Ebenezer nodded, "Hence both my voyage and my laureateship," he said, and since they had a long ride before them he told his traveling-companion the story of his failure at Cambridge, his brief sojourn in London with Burlingame and his long one with Peter Paggen, the wager in the winehouse, and his audience with Lord Baltimore. The motion of the carriage must have loosened his tongue, for he went into considerable detail. When he concluded with his solution to the problem of choosing a notebook and showed him Bragg's ledger, Sayer laughed so hard he had to hold his sides.

"Oh! Ha!" he cried. "That for your golden mean! Oh, 'shodikins! Thou'rt a credit to your tutor, I swear!"

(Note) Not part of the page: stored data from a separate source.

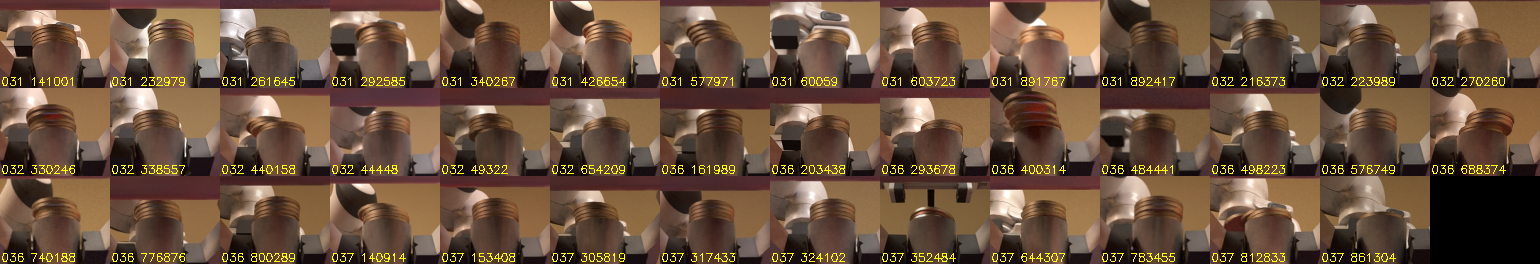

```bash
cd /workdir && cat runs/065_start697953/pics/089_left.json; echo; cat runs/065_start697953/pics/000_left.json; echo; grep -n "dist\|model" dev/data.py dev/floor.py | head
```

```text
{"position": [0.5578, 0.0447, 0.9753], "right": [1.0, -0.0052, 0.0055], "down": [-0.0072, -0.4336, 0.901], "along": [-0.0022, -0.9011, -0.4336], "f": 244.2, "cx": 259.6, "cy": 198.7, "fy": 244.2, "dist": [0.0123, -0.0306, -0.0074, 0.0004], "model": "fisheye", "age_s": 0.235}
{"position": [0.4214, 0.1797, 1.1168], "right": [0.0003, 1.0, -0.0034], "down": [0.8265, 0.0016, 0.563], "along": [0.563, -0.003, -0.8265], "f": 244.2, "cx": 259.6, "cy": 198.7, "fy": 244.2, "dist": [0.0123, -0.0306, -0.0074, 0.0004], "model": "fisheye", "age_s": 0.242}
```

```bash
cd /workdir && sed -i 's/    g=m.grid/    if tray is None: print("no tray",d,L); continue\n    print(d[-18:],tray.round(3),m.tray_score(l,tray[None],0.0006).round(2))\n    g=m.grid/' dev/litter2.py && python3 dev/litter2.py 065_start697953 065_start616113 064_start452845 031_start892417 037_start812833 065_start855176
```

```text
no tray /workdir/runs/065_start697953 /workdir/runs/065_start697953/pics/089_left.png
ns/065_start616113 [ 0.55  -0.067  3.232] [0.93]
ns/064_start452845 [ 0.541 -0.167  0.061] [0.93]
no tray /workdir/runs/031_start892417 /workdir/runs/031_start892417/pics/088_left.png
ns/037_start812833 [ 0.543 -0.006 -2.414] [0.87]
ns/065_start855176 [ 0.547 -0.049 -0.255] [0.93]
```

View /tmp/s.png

" 'Twas my first act as Laureate," Ebenezer smiled. "I saw it as a kind of crisis."

"Marry, and managed it wondrous well! So here ye sit: virgin and poet! Think ye the twain will dwell 'neath the same roof and not quarrel with each other day and night?"

"On the contrary, they live not only in harmony but in mutual inspiration."

"But what on earth hath a virgin to sing of? What have ye in your ledger there?"

"Naught save my name," Ebenezer admitted. "I had minded to paste my commission there, that Baltimore drafted, but it got packed in my trunk. Yet I've two poems to copy in it from memory, when I can. The one I spoke of already, that I wrote the night of the wager: 'tis on the subject of my innocence."

At his companion's request Ebenezer recited the poem.

"Very good," Sayer said when it was done. "Methinks it puts your notion aptly enough, though I'm no critic. Yet 'tis a mystery to me, what ye'll sing of save your innocence. Prithee recite me the other piece."

"Nay, 'tis but a silly quatrain I wrote as a lad — the first I ever rhymed. And I've but three lines of't in my memory."

"A pity. The Laureate's first song: 'twould fetch a price someday, I'll wager, when thou'rt famous the world o'er. Might ye treat me to the three ye have?"

Ebenezer hesitated. "Thou'rt not baiting me?"

"Nay!" Sayer assured him. " 'Tis a mere natural curiosity, is't not, to wonder how flew the mighty eagle as a fledgling? Do we not admire old Plutarch's tales of young Alcibiades flinging himself before the carter, or Demosthenes shaving half his head, or Caesar taunting the Cilician pirates? And would ye not yourself delight in hearing a childish line of Shakespeare's, or mighty Homer's?"